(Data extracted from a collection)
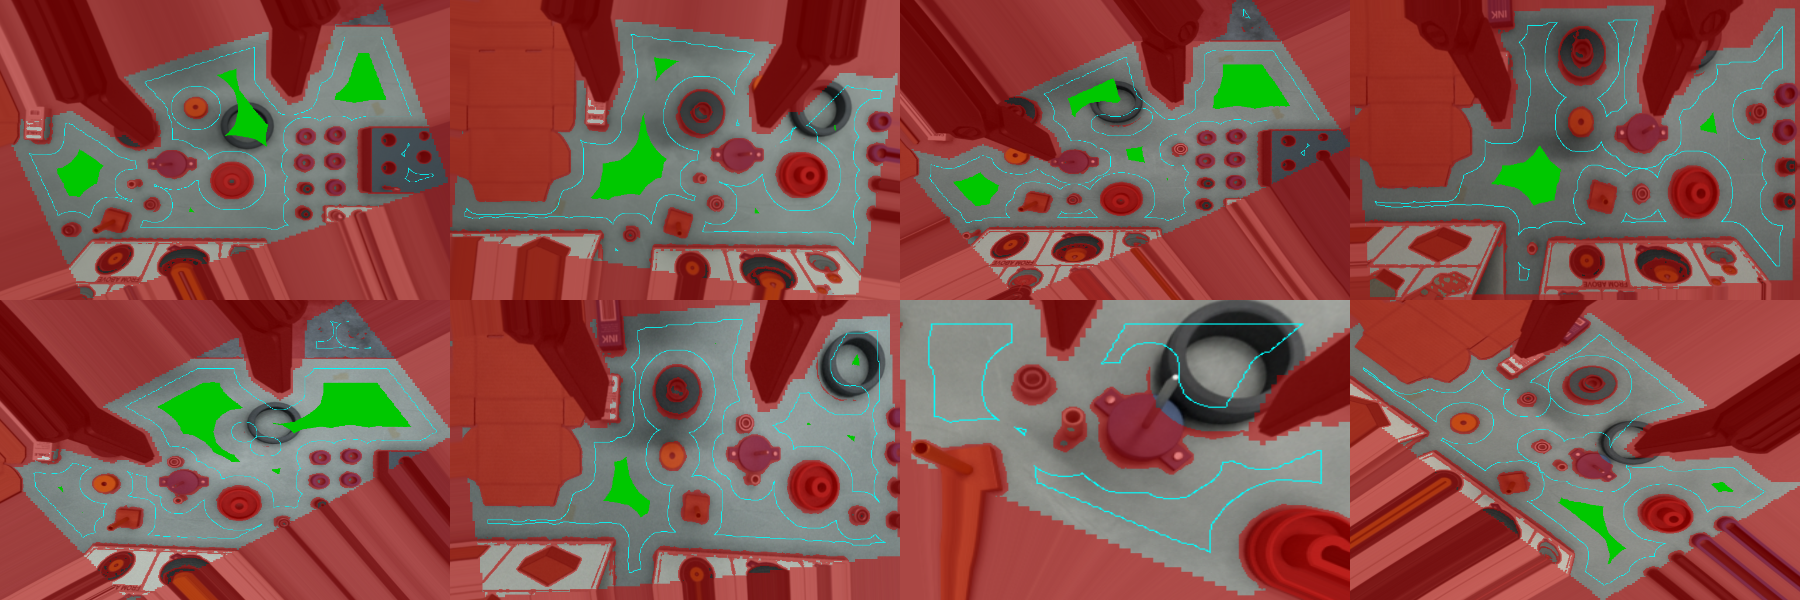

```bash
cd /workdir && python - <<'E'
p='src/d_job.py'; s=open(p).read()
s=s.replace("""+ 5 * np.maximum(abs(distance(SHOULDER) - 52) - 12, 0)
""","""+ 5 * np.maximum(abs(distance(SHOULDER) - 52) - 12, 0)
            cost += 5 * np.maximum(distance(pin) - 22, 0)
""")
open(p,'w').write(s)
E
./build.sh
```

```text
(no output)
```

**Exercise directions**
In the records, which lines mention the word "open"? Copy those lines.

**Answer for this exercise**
p='src/d_job.py'; s=open(p).read()
open(p,'w').write(s)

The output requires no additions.